For horizontal read scalability of Stardog Cluster we recommend read replicas instead of distributed cache targets.

Architecture

Running inside of a Stardog server (either a cluster or single node) is a component called the cache manager. The cache manager is responsible for tracking what caches exist, where they are, and what is in them. The query planner must work with the cache manager to determine whether or not it can use a cache in the plan.

A cache is only created for a specific virtual graph (and data source) configuration. Caches are not automatically invalidated. If the user changes the configuration of the virtual graph (e.g. mappings) or underlying data source, then the user will need to drop the cache and recreate it for the new configuration, otherwise query results may contain data from the invalid cache.

Cache Targets

Cache targets are separate processes that look a lot like a single-node Stardog server on the inside. They contain a single database into which cached information is loaded and updated. Many caches can be on a single cache target. How to balance them is up to each operator as they consider their own resource and locality needs.

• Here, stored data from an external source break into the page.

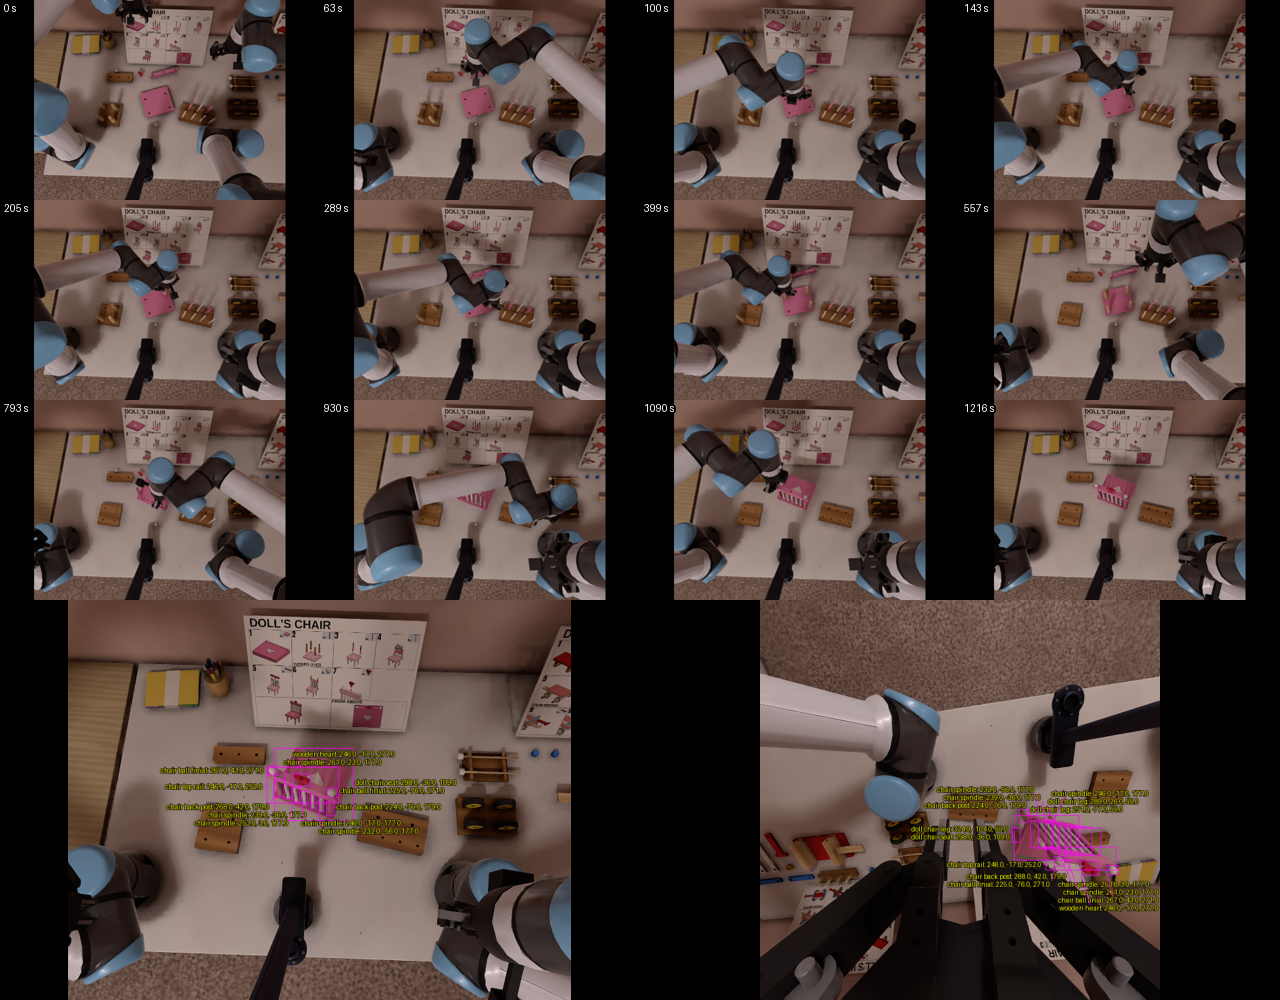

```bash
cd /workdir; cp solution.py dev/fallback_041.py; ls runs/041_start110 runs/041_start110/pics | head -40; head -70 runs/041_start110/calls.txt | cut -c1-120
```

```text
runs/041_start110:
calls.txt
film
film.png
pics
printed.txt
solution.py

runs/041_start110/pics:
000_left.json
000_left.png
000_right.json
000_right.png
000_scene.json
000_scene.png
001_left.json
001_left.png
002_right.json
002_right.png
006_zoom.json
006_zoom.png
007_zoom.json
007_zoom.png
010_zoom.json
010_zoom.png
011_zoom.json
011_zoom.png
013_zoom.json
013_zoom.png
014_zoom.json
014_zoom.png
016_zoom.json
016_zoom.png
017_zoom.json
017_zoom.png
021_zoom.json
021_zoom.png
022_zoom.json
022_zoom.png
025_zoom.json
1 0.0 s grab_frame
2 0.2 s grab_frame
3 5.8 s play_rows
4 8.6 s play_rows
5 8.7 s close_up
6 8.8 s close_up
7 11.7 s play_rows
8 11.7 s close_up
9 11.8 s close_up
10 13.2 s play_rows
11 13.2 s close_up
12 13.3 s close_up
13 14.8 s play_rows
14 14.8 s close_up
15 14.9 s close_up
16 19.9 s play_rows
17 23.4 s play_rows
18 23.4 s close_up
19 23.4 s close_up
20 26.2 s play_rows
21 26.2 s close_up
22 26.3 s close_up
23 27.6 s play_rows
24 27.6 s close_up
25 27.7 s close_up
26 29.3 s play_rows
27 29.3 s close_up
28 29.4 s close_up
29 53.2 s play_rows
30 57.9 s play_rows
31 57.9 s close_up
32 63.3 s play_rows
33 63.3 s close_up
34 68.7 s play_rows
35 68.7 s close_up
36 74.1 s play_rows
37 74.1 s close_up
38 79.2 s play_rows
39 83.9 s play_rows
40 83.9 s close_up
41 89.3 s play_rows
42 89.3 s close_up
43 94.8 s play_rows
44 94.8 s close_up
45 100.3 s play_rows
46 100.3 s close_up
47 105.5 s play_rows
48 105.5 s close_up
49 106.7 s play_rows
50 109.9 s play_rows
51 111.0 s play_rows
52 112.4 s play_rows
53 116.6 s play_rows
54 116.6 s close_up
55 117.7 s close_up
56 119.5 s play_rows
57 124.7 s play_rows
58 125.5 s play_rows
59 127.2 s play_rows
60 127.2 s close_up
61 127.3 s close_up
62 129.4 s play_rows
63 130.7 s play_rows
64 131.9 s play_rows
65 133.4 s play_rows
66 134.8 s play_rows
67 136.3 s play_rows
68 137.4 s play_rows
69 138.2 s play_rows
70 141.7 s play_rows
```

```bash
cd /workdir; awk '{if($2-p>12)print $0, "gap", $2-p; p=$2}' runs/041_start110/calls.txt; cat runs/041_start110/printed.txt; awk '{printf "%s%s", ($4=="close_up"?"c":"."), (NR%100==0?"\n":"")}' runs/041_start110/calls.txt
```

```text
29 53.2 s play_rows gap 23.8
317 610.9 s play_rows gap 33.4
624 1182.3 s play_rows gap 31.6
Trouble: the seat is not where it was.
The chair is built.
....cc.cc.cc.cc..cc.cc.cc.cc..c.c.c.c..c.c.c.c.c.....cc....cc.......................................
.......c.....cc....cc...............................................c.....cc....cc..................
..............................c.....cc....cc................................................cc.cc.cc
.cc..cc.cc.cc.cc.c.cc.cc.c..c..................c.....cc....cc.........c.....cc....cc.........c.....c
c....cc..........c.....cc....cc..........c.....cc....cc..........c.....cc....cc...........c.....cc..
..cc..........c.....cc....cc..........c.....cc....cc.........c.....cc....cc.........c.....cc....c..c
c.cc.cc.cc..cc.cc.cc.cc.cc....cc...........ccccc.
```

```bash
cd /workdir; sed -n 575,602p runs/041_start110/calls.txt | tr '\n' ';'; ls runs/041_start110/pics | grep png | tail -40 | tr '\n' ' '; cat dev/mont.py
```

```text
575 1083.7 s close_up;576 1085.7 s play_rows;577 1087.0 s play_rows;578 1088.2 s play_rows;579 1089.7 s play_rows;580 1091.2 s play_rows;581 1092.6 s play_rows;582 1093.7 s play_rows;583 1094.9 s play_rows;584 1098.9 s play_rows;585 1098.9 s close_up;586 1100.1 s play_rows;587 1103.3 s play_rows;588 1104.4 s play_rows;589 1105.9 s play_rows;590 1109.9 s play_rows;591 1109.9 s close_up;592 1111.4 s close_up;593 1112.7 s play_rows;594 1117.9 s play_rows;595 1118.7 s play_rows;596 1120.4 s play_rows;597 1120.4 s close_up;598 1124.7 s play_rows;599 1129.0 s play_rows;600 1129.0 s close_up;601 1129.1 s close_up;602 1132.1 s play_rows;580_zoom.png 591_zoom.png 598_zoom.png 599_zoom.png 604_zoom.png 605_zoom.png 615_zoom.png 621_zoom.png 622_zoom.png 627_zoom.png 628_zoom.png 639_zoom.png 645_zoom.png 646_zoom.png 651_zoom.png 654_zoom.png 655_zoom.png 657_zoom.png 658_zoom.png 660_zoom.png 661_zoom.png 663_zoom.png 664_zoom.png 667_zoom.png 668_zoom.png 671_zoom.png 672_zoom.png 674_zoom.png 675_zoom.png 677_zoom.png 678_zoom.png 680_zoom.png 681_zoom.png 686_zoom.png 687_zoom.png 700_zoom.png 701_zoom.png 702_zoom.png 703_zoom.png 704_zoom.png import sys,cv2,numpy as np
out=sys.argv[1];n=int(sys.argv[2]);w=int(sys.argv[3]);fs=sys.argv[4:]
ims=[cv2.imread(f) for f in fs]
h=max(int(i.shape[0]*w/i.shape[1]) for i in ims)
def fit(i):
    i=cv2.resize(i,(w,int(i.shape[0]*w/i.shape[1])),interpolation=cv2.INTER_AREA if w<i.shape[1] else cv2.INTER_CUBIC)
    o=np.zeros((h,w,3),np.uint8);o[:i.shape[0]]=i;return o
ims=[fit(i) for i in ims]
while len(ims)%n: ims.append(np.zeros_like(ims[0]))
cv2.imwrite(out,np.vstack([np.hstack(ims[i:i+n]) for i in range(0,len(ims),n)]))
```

Though cache targets expose most Stardog functionality, we recommend operators do not use cache targets for other purposes. Stardog servers that are started as cache targets should only serve as cache nodes to minimize the risk of conflicts with general-purpose use of the server.

The following diagram shows how the distributed cache can be used to answer queries, where some of the data is cached, and some remains in its original source.

Distributed Cache

Setting Up A Distributed Cache

To set up Stardog with a distributed cache, first start a Stardog server as described in Administering Stardog.

A cache node/target should be the same Stardog version as the cluster (or server) it is serving.

For every cache target needed, another Stardog server must be run. Stardog servers are configured to be cache targets with the following options in the stardog.properties:

# Flag to run this server as a cache target
cache.target.enabled=true

Once both Stardog and the cache target are running, we need to register the cache target with Stardog. That is done with the cache target command:

$ stardog-admin --server http://<cluster IP>:5820 cache target add <target name> <target hostname>:5820 admin <admin pw>

Once Stardog knows of the existing cache target, datasets can be cached on it. To cache a graph, run a cache create command similar to the following:

$ stardog-admin --server http://<cluster ip>:5820 cache create cache://cache1 --graph virtual://dataset --target ctarget --database movies

This will create a cache named cache://cache1, which will hold the contents of the virtual graph virtual://dataset, which is associated with the database movies and store that cache on the target ctarget.

When the data changes on the underlying source system, you can use the cache refresh command to sync data between the source and update the cache target. However, this command will not handle configuration changes, such as new mappings or data source configuration updates. If those items change, you need to drop the cache and create a new one.

Known Issues and Limitations

  1. Caches are not automatically invalidated if the configuration of the virtual graph or underlying data source change (e.g. mappings or connection information). The cache must be dropped and recreated by the user.
  2. Cache targets that run as separate Stardog processes can only be used with Stardog Cluster. A single node Stardog instance cannot use a separate standalone cache target.
  3. Cache targets do not prevent authorized users from using the Stardog server for other purposes. This can have unintended consequences when used in conjunction with caching. For example, a user could add a data source to the cache target for one relational database system, then add another data source with the same name to the cluster. If the user then attempts to cache a virtual graph the data sources will conflict, preventing the cache from being created. We recommend Stardog servers that are running as cache targets only be used for caching, which is managed by Stardog itself.